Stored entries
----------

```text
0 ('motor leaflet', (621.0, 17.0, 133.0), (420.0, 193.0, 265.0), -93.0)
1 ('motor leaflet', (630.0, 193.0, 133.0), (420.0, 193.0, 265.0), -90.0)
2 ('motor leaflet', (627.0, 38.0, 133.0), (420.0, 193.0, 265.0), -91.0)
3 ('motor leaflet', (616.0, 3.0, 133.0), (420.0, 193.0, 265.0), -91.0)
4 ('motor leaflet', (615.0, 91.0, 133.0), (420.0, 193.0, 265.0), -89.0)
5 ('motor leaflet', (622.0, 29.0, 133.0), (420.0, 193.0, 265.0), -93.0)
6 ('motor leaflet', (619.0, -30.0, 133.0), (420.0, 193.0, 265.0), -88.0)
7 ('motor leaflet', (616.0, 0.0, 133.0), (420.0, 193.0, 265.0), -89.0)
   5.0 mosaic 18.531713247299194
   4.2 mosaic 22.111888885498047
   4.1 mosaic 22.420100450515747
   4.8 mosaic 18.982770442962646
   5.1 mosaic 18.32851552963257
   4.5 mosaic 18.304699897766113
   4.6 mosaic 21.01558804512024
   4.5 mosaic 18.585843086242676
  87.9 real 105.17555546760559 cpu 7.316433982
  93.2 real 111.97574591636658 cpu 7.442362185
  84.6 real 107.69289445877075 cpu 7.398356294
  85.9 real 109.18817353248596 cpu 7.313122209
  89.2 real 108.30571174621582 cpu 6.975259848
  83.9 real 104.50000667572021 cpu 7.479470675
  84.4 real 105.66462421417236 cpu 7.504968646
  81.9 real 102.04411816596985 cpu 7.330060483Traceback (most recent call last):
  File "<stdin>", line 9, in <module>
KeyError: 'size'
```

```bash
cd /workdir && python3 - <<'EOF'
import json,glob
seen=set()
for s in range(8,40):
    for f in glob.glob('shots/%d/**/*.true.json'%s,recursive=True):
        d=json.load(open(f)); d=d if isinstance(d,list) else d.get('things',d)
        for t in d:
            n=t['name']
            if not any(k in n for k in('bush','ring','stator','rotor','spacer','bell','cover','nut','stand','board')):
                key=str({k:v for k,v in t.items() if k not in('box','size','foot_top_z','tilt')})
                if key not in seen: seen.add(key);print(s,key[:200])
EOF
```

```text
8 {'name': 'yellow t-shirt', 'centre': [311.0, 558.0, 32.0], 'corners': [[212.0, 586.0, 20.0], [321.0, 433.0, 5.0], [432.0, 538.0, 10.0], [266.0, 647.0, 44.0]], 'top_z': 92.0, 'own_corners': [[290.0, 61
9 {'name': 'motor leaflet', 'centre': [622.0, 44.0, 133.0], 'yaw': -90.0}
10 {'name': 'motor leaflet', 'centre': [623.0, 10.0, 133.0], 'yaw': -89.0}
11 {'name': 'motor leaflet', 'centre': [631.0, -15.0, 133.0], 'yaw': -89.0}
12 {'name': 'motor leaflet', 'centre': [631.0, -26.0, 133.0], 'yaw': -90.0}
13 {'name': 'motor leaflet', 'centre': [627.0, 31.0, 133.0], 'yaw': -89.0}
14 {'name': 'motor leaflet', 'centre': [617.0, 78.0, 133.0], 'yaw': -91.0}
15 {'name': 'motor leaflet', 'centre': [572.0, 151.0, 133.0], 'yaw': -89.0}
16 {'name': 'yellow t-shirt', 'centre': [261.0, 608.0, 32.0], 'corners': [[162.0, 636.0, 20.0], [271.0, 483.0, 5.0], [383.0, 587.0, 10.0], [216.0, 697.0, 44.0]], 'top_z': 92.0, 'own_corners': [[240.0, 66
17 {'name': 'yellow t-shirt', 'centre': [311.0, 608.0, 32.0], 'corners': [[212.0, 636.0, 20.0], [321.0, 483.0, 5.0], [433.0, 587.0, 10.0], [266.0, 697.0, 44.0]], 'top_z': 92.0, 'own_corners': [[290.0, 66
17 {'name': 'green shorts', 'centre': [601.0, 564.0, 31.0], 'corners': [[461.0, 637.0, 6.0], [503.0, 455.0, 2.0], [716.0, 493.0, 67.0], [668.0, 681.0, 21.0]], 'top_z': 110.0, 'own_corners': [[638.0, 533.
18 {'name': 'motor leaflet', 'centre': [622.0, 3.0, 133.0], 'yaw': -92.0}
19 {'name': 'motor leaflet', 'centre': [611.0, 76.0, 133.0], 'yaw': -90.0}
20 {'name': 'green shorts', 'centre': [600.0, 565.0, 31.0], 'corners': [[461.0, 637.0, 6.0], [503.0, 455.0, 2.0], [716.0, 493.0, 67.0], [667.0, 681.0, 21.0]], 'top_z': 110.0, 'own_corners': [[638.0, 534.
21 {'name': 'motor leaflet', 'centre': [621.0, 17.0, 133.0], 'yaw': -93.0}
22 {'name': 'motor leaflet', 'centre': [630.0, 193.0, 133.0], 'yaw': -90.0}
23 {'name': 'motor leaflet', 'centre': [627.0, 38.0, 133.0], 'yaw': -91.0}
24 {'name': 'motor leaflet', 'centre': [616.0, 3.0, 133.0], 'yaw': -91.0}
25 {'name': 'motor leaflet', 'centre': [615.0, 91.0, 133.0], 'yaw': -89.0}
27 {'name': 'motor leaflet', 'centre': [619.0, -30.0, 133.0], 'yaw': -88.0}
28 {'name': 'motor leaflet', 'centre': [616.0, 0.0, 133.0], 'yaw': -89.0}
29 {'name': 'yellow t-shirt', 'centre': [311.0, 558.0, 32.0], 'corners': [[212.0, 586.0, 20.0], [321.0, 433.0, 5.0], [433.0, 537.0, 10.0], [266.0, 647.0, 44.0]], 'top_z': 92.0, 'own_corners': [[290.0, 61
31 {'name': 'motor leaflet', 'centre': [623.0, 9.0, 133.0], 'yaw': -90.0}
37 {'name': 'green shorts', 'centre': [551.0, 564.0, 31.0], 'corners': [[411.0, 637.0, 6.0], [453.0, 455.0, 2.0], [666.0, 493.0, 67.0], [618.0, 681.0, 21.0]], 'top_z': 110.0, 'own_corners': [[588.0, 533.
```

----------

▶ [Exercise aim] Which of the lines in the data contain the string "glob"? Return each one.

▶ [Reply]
import json,glob
    for f in glob.glob('shots/%d/**/*.true.json'%s,recursive=True):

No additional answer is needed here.